Jason Gerberry, Managing Director, Equity Research at Leerink Partners believes there will continue to be significant M&A activity this year as well as next year.
“We see Allergan poised to engage in major M&A activity with Monday’s divestiture of their generics unit, which cleaned their balance sheet arming them with cash to pursue high growth biopharma targets,” notes Gerberry.
He also points out that Pfizer (PFE) has communicated a desire to do a tax inversion deal and may look to engage in “a merger of equals,” which gets around any of the restrictions outlined in the U.S. Treasury Notice (Sept. 2014).
Meanwhile, Stovall believes a partial explanation for health care’s weighting upsurge is due to widening representation by the high-growth biotech sub-industry from a sub-10% weighting in 2001 to a near 22% exposure today.

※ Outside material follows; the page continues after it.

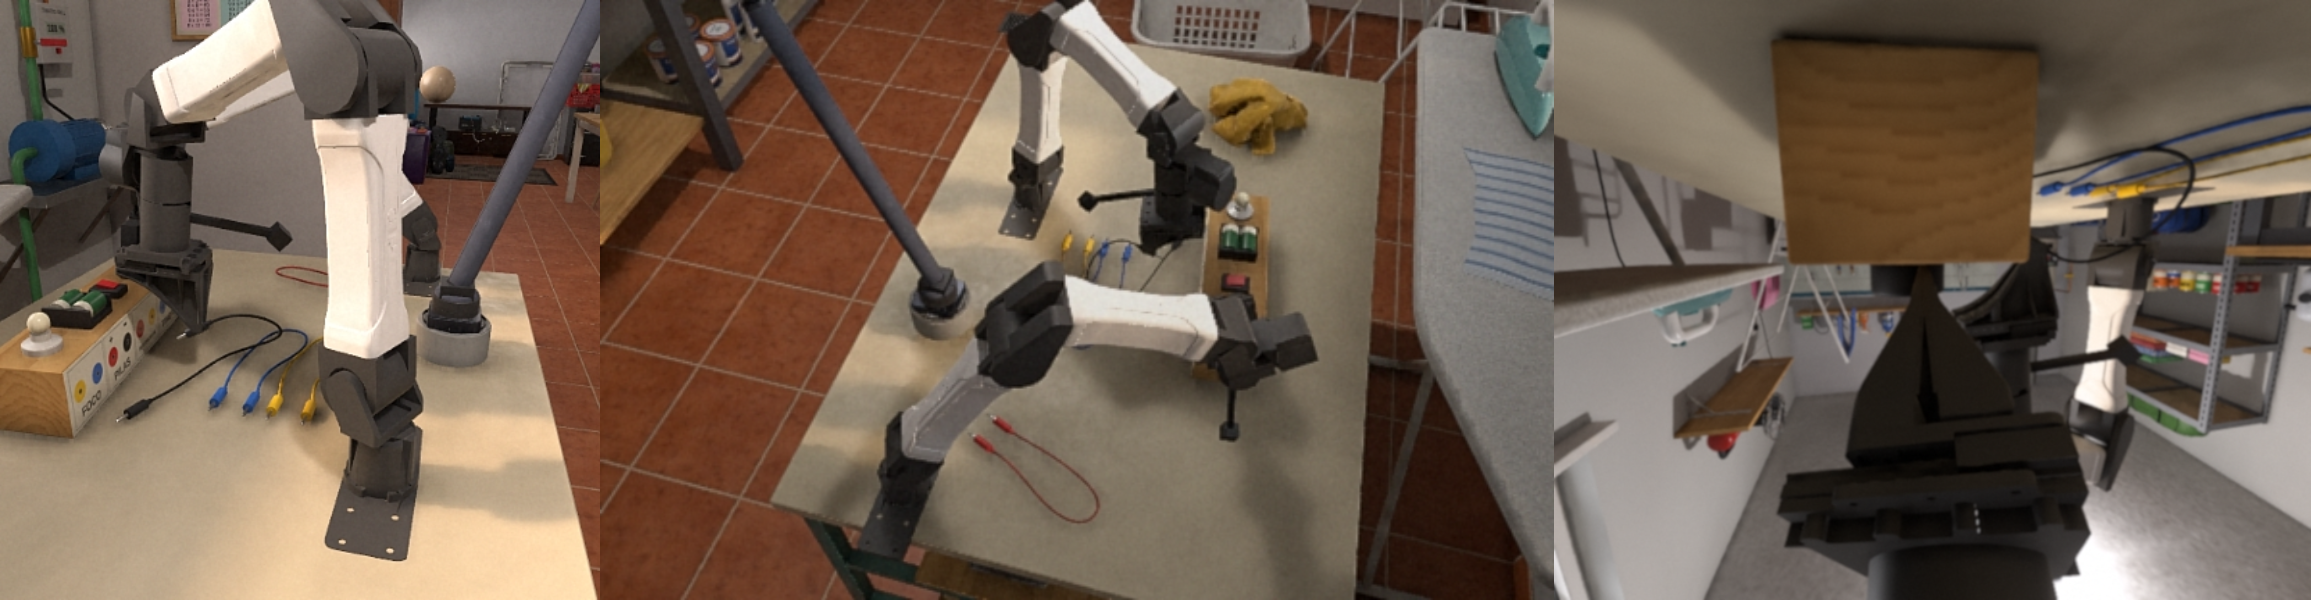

And Gerberry is of the opinion that: “some of these biopharma companies that have redomiciled to Ireland (for tax purposes) may look to move quickly and acquire U.S. biopharma companies before the U.S. enacts any legislation that prevents these companies from the practice of EPS stripping, e.g. using debt to shield taxes on U.S. derived profits.”
Stovall also notes that: “Despite a near doubling in weighting since early 2011, we [S&P Capital IQ] still recommend an overweighting to Health Care.”
As of the close of the market yesterday, the Health Care sector was still the leader of the pack YTD, up 9.1%, with Consumer Discretionary not far behind, up nearly 8.4%.